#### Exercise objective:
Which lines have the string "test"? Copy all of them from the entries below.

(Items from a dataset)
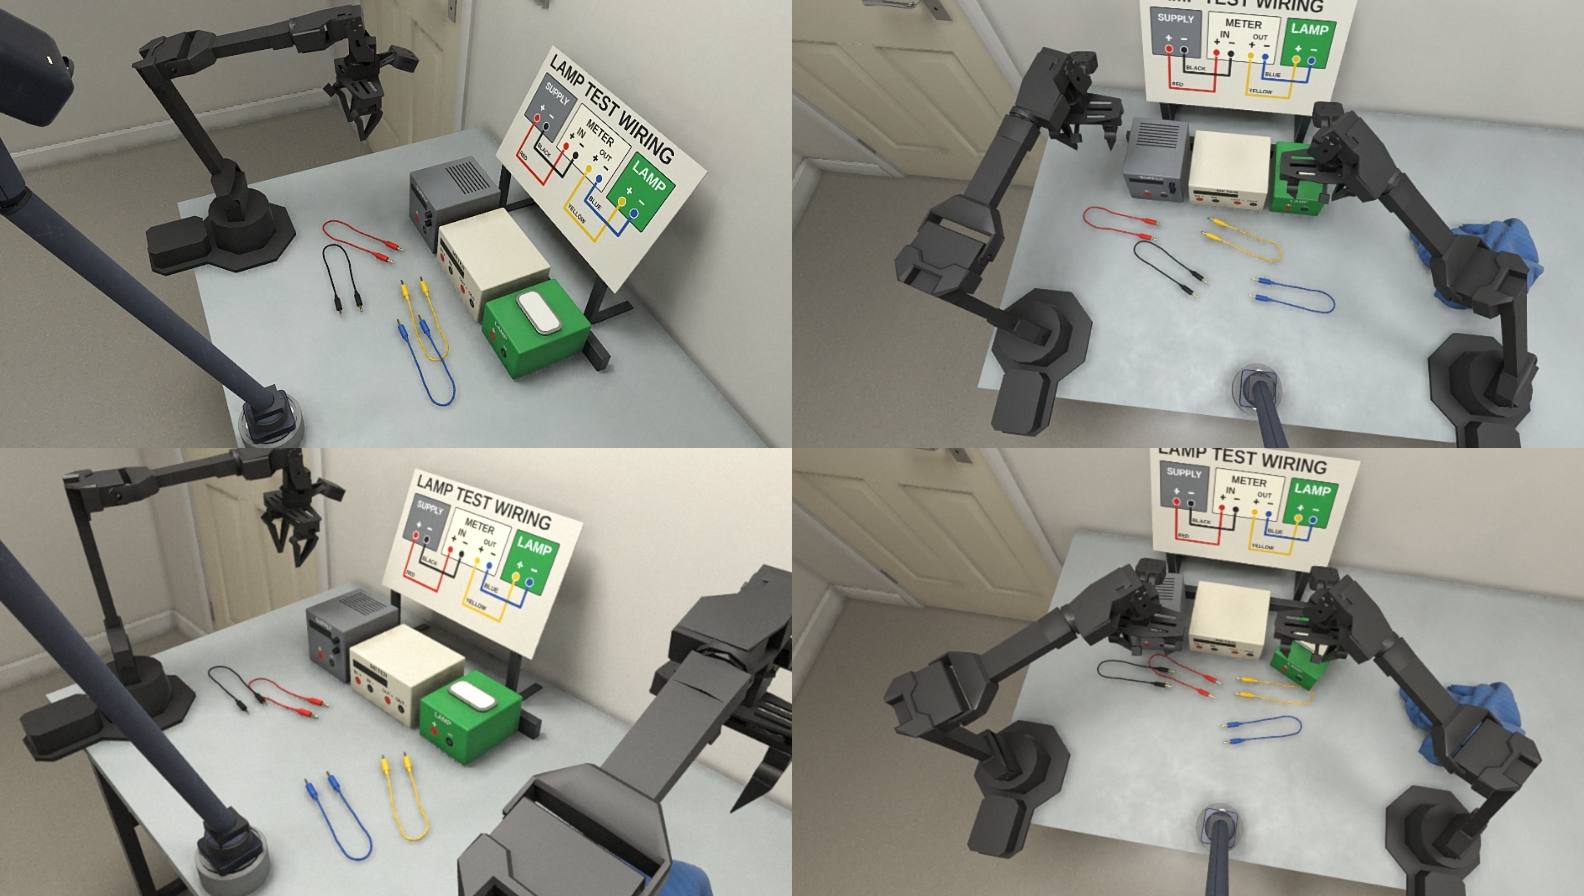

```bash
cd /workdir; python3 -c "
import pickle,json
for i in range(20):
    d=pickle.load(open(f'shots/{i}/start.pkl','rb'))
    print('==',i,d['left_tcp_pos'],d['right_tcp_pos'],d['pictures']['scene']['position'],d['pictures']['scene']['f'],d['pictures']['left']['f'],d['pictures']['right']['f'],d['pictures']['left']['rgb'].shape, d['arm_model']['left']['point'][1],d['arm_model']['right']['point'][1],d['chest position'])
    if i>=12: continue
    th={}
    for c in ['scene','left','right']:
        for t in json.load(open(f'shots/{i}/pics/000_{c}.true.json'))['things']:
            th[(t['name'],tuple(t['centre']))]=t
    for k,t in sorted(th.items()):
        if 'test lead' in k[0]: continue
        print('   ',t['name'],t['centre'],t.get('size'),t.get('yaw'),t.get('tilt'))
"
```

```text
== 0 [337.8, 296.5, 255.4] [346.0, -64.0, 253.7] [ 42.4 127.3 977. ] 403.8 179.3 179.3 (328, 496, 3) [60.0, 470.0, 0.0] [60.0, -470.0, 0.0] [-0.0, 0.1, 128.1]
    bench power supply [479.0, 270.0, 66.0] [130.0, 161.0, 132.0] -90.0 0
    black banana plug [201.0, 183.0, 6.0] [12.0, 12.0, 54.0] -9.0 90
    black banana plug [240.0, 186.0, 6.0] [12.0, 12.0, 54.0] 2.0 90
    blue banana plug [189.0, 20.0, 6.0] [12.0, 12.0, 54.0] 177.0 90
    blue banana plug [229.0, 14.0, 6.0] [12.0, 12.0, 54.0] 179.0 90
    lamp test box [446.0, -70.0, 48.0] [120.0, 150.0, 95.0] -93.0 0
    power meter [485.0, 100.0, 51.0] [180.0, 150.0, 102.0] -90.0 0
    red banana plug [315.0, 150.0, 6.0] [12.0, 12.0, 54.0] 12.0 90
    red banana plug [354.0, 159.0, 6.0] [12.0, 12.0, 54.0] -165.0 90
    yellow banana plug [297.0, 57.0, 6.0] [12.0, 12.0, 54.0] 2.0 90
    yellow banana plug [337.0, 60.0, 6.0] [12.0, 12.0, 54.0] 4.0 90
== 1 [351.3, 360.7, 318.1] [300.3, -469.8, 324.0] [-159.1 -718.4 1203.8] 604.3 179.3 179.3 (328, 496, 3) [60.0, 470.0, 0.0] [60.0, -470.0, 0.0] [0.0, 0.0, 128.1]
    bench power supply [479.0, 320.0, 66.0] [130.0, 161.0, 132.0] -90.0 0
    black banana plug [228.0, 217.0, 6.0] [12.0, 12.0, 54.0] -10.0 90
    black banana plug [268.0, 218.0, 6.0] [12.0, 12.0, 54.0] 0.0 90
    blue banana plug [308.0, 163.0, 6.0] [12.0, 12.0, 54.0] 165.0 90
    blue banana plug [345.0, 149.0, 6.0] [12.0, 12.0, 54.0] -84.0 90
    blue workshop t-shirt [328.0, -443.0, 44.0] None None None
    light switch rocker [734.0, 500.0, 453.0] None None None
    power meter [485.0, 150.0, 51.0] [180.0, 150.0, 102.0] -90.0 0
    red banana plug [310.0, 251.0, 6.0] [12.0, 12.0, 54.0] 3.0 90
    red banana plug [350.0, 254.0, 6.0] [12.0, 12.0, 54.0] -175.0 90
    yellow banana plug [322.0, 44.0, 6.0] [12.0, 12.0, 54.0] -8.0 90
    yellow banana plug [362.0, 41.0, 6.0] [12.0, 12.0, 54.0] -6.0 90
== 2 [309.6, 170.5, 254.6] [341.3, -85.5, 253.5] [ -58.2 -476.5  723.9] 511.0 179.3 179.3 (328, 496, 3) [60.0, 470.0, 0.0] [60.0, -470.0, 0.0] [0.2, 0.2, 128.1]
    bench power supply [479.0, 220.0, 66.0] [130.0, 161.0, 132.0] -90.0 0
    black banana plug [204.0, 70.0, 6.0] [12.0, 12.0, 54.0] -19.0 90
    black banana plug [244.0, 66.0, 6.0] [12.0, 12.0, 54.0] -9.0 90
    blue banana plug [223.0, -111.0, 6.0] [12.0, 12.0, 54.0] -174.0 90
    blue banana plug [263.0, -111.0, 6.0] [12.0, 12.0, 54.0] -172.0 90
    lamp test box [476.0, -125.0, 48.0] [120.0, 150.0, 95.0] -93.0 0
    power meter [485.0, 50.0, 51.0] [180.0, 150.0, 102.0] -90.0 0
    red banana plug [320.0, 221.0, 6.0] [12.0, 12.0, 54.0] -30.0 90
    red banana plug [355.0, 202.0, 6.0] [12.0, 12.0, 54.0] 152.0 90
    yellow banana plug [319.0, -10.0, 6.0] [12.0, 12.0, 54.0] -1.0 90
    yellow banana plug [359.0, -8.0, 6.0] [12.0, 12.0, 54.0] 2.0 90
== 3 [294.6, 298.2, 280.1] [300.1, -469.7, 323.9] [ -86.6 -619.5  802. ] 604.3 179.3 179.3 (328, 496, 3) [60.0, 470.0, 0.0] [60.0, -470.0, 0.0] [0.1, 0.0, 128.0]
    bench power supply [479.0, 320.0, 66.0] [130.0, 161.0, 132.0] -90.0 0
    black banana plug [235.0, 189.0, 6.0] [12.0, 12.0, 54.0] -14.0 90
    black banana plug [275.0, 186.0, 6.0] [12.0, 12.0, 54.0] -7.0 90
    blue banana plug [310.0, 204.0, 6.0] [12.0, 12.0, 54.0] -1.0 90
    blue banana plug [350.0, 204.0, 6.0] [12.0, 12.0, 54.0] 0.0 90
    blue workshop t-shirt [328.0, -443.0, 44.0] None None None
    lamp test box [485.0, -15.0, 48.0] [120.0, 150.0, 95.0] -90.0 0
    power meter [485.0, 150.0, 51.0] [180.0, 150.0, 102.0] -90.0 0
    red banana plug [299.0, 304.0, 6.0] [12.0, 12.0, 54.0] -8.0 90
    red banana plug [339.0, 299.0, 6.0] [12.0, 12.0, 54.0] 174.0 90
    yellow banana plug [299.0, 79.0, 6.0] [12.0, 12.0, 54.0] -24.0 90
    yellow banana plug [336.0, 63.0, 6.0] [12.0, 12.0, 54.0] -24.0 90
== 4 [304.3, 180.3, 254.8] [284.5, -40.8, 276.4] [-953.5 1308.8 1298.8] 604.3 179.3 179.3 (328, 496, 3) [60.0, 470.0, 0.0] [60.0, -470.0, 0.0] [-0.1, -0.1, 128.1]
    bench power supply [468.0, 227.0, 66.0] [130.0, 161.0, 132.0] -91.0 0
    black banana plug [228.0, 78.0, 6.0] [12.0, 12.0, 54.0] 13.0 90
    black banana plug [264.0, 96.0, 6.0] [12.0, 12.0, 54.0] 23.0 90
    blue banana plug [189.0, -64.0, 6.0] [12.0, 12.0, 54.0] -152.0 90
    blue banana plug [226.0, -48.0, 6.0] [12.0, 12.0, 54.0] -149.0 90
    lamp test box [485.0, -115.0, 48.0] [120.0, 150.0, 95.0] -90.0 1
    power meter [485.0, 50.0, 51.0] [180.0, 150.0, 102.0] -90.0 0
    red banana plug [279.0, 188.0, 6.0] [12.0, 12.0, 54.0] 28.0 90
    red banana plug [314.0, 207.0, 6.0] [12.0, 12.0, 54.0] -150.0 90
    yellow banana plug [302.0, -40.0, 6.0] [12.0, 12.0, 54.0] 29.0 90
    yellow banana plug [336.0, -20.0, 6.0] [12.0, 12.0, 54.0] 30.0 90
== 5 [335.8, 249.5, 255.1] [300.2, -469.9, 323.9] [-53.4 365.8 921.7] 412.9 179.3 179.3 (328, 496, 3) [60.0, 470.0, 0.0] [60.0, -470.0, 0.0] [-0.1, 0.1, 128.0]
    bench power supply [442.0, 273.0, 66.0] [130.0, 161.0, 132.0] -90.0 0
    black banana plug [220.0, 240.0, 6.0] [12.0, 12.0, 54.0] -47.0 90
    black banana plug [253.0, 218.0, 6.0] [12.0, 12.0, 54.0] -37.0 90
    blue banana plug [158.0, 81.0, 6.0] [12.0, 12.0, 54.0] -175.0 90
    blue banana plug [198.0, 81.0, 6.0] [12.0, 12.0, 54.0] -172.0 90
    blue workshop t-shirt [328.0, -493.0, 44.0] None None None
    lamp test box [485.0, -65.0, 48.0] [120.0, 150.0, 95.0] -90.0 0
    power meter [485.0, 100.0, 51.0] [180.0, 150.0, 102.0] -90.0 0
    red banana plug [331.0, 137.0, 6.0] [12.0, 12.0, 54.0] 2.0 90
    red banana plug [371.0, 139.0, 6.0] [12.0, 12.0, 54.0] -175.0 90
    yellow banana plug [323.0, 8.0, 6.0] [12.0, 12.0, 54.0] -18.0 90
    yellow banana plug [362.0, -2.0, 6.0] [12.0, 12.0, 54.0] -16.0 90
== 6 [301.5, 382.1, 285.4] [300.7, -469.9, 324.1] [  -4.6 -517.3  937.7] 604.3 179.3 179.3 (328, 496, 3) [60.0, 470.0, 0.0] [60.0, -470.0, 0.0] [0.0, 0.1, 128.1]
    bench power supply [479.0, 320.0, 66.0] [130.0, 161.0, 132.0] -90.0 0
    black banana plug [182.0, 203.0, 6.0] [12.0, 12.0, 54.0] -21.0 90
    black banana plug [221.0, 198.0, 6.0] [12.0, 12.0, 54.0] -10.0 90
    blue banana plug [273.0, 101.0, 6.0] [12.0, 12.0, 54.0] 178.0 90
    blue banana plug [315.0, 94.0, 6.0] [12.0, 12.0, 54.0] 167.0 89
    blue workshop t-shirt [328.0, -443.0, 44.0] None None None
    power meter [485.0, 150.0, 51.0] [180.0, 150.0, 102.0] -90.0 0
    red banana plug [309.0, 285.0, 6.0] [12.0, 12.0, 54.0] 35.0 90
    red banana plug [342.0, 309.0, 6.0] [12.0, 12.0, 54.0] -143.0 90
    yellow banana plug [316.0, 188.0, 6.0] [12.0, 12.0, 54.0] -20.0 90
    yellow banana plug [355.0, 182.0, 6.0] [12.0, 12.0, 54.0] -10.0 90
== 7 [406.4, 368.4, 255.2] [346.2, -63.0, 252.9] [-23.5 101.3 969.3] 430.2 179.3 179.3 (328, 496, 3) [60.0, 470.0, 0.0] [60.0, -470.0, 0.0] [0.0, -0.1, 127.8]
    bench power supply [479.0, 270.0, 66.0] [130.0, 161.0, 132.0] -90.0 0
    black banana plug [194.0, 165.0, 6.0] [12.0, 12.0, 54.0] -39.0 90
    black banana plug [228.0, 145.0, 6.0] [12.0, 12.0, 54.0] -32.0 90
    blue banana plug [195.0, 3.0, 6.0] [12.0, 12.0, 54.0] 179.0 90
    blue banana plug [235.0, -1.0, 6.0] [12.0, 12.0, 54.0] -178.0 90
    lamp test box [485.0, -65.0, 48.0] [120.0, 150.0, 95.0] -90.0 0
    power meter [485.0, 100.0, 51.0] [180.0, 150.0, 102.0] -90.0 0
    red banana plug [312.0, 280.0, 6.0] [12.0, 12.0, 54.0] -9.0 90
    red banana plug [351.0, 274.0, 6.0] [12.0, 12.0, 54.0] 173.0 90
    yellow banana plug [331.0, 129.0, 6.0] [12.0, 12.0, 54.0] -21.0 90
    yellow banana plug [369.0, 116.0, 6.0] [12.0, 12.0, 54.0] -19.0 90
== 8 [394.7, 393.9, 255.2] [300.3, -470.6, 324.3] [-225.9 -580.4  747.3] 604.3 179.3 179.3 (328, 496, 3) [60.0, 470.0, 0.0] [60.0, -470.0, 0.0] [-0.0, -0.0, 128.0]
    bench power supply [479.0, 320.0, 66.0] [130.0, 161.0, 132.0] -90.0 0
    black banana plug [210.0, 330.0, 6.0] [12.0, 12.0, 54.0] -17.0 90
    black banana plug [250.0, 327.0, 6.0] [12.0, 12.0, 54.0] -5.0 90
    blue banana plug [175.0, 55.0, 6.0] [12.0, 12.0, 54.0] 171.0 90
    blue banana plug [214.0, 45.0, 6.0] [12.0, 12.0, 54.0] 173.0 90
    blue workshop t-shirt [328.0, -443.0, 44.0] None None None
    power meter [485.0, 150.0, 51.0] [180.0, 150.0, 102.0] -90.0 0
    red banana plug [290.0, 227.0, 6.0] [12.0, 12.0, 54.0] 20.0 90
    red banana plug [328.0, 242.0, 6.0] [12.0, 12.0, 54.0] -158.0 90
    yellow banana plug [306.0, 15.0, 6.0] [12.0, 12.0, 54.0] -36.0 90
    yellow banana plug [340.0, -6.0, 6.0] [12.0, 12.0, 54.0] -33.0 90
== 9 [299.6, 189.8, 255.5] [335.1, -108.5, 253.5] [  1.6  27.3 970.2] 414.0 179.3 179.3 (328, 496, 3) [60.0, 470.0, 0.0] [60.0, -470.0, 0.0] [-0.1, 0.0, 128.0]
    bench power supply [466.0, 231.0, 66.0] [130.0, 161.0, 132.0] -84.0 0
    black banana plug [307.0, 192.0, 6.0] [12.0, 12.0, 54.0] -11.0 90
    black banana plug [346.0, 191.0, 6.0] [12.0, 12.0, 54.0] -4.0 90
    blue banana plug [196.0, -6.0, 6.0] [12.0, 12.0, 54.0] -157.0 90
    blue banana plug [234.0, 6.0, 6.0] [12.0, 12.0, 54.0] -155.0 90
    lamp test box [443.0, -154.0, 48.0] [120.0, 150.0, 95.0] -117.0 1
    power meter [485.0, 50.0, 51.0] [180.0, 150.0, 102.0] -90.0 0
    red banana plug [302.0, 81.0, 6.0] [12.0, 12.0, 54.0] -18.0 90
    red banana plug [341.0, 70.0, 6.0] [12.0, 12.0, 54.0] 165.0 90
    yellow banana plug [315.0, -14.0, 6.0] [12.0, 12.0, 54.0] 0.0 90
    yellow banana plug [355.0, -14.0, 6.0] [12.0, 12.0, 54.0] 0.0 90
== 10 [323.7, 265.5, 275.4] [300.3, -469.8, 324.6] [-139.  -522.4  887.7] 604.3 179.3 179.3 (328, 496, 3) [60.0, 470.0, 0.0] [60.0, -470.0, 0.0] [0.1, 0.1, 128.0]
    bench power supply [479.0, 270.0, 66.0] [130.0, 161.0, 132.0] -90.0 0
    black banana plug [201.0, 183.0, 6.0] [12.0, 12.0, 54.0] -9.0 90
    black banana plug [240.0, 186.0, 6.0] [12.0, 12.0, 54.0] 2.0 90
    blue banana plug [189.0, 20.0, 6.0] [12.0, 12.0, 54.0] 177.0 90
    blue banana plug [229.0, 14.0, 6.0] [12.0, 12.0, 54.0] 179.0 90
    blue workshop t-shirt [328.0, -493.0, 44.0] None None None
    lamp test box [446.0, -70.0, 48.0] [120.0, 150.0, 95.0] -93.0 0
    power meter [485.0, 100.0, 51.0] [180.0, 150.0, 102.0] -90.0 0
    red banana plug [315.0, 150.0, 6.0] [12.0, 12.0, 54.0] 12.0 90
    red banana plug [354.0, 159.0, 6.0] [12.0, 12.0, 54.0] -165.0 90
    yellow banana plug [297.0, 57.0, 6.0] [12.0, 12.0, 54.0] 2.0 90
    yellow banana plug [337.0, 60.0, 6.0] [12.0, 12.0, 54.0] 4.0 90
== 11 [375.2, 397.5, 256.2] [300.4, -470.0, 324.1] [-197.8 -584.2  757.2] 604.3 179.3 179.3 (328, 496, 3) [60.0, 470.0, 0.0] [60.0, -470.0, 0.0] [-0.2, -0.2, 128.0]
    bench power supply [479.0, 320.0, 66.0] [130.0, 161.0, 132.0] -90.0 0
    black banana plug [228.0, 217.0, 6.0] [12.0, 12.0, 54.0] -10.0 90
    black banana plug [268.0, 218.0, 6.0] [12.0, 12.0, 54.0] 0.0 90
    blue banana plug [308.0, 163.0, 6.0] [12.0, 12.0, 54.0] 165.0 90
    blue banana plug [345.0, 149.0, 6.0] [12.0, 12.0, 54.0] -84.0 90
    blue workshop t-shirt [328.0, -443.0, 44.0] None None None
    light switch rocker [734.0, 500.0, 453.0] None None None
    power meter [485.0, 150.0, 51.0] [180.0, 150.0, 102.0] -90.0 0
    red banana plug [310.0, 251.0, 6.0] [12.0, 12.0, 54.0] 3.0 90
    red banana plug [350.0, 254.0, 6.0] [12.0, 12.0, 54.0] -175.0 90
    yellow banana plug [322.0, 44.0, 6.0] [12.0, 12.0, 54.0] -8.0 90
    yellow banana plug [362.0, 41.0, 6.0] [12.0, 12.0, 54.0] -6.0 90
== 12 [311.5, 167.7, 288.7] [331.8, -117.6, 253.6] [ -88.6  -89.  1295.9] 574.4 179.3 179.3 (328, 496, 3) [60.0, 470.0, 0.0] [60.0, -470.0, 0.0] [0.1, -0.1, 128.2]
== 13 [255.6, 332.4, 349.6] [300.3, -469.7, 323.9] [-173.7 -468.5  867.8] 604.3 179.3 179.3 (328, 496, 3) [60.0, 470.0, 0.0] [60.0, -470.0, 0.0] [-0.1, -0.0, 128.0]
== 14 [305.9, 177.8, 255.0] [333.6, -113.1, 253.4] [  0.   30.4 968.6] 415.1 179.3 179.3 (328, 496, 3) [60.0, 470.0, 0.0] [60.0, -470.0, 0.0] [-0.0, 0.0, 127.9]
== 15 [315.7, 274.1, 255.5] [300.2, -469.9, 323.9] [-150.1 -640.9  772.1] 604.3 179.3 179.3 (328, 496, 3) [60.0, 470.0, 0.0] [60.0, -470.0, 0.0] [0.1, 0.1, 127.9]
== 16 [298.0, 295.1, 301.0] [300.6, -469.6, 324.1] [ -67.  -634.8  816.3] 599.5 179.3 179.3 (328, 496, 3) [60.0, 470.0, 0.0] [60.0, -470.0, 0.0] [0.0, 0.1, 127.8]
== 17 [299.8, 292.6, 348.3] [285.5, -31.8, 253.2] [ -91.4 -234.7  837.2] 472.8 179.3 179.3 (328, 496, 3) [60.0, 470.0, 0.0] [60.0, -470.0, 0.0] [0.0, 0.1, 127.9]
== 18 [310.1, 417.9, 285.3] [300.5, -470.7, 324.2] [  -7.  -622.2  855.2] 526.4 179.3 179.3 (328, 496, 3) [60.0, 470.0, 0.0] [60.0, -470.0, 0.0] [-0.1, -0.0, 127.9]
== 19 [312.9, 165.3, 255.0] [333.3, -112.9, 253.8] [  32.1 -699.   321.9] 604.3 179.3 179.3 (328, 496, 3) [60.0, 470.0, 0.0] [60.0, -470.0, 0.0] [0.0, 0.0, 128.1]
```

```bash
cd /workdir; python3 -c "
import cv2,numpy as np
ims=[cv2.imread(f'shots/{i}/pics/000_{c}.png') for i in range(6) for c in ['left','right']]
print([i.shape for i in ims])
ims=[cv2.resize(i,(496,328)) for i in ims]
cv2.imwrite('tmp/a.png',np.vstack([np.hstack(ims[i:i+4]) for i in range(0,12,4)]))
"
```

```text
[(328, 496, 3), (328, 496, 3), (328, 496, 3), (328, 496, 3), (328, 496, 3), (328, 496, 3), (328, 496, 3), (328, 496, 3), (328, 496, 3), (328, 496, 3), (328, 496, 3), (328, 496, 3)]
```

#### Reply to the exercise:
        if 'test lead' in k[0]: continue
    lamp test box [446.0, -70.0, 48.0] [120.0, 150.0, 95.0] -93.0 0
    lamp test box [476.0, -125.0, 48.0] [120.0, 150.0, 95.0] -93.0 0
    lamp test box [485.0, -15.0, 48.0] [120.0, 150.0, 95.0] -90.0 0
    lamp test box [485.0, -115.0, 48.0] [120.0, 150.0, 95.0] -90.0 1
    lamp test box [485.0, -65.0, 48.0] [120.0, 150.0, 95.0] -90.0 0
    lamp test box [485.0, -65.0, 48.0] [120.0, 150.0, 95.0] -90.0 0
    lamp test box [443.0, -154.0, 48.0] [120.0, 150.0, 95.0] -117.0 1
    lamp test box [446.0, -70.0, 48.0] [120.0, 150.0, 95.0] -93.0 0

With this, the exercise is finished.